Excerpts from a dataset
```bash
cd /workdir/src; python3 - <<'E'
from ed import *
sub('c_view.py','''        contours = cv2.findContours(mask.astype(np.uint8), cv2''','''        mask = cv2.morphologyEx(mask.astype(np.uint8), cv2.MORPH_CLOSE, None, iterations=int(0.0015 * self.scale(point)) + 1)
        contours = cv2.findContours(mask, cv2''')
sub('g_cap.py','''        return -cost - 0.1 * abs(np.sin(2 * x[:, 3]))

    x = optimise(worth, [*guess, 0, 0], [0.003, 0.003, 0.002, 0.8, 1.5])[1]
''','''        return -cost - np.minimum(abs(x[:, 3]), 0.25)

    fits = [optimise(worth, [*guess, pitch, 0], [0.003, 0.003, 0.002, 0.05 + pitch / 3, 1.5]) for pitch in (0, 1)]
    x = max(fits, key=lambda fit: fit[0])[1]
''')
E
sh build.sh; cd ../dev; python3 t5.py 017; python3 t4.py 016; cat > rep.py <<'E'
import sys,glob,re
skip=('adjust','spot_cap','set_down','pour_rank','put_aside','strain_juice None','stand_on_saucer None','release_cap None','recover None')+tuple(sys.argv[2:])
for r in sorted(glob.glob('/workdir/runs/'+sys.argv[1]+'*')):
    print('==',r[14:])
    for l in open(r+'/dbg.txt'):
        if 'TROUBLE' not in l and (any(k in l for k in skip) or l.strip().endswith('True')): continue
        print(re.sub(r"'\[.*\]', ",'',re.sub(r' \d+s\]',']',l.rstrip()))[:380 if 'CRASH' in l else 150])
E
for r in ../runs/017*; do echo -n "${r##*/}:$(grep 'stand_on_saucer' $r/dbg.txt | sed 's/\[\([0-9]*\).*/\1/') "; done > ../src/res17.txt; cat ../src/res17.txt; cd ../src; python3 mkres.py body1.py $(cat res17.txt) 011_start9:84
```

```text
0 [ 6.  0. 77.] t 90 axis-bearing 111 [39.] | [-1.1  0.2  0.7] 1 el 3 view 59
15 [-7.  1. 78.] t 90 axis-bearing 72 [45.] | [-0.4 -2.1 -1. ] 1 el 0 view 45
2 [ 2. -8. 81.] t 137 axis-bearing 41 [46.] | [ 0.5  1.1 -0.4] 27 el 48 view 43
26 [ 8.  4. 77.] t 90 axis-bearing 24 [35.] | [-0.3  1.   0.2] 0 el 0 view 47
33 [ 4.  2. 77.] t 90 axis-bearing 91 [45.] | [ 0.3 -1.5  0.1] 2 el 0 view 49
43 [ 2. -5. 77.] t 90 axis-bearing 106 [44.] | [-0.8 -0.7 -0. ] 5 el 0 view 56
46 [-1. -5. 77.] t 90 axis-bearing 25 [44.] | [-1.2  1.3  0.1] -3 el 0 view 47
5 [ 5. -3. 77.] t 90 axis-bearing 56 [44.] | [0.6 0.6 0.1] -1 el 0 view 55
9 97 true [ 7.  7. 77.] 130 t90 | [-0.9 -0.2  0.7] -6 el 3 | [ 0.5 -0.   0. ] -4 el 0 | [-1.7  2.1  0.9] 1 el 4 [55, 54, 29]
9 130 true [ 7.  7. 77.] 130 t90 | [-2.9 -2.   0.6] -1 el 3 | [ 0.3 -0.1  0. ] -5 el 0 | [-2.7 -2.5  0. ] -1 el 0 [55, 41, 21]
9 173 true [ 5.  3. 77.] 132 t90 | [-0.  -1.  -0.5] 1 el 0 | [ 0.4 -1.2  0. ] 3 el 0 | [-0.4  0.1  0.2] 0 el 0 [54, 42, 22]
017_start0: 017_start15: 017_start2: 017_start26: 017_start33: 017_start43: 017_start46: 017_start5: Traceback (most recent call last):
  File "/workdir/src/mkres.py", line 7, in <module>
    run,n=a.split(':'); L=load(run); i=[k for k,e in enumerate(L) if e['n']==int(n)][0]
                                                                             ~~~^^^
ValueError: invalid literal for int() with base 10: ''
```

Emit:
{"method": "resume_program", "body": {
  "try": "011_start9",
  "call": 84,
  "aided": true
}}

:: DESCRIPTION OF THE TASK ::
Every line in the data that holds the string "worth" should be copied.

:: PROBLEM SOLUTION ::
    x = optimise(worth, [*guess, 0, 0], [0.003, 0.003, 0.002, 0.8, 1.5])[1]
    fits = [optimise(worth, [*guess, pitch, 0], [0.003, 0.003, 0.002, 0.05 + pitch / 3, 1.5]) for pitch in (0, 1)]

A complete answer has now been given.